We highlight that sputum culture results were missing for so many of the South African patients, although this investigation was available in all hospitals. The dangers of multidrug resistance have been well described [33], and a high index of suspicion must be maintained, particularly where patients fail to improve on TB treatment or have recurrent TB (ISTC, standard 14 [22]). On the other hand, HIV testing was performed well, acknowledging the importance of ascertaining HIV status where TB is suspected.

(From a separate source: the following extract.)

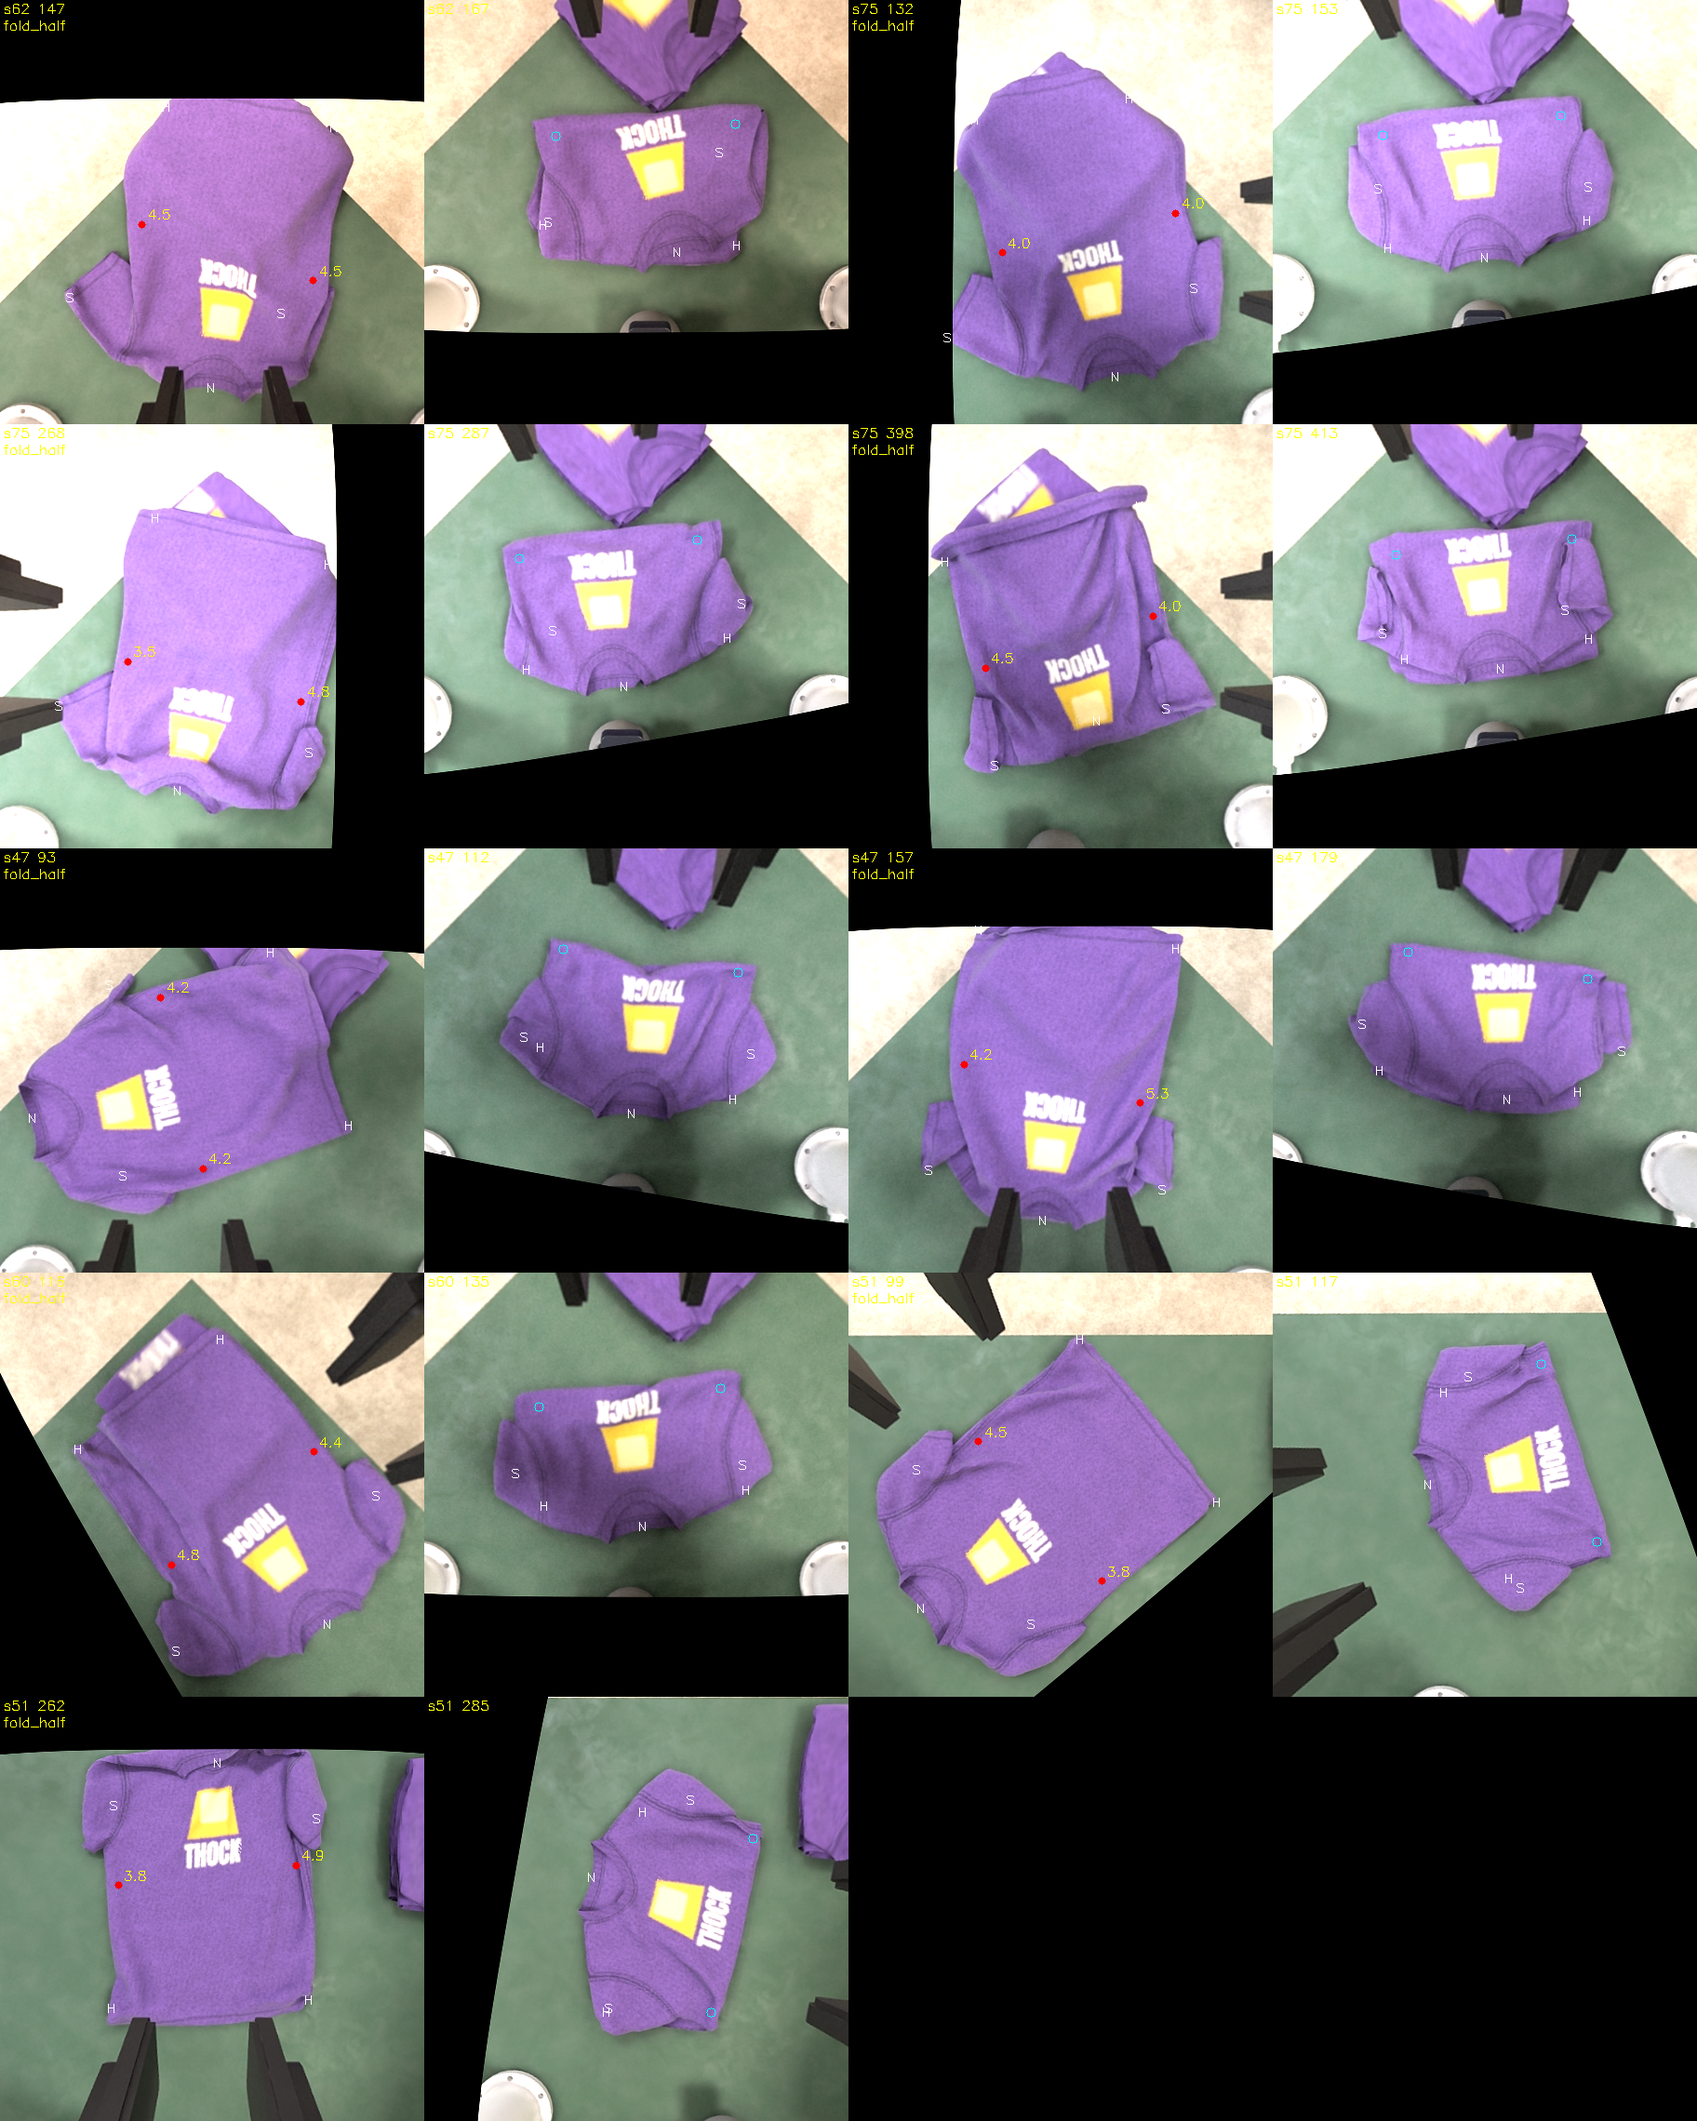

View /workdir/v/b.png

Different criteria were used for selection at each hospital, with the important distinction that (in this study) patients at Hospitals C and D were diagnosed with TB pre-mortem. However, a differential diagnosis that included TB was common to all. Although the selection criteria varied, and this limits comparison, the four hospitals do allow some useful broad observations to be made. We demonstrate that the tool identifies missed opportunities in a variety of settings, both in public and private hospitals, and in developed and developing countries. We recognise that not all missed opportunities carry equal weight but found the total number of missed opportunities to be a useful assessment of overall performance. The findings in hospital D, although the number of patients was small, suggest that it may be possible to achieve low numbers of missed opportunities for some patient groups, and this supports previous data showing that, despite low rates of error, some deaths are unavoidable [17]. Omissions in clinical care occur throughout the world and are not limited to TB; one study found that 45% of US adults do not receive care that is consistent with current recommendations [34]. If simple clinical actions are omitted in these settings, where TB prevalence is high, this raises concerns about settings where clinicians have far less experience of treating TB.

The TB-PBPR tool was designed and used here for in-patients and may require adaptation before use in some low income outpatient settings where clinical records may be less detailed. However, many of the key missed opportunities such as basic history taking and sputum smear are common to nearly all settings. Further evaluation will assess whether the TB-PBPR tool can be used to improve local clinical and programme management.

Successful TB control requires basic clinical and public health management to be performed efficiently and consistently. Clinical omissions and misdiagnoses have implications for both the individual and the community, delaying treatment and increasing the period of infectivity leading to increased transmission, treatment failure, medical costs, and deaths.

The tool was designed with an educational objective in mind, to be used by clinicians to reflect on clinical practice and monitor missed opportunities. The TB-PBPR tool may be particularly useful to improve clinical care in patients with a range of poor outcomes, (e.g, development of drug resistance and recurrence) and its use is not limited to deceased patients. We suggest that the tool may augment broader WHO measures for TB programmes because it allows detailed evaluation to feedback into a TB programme and improve clinical care.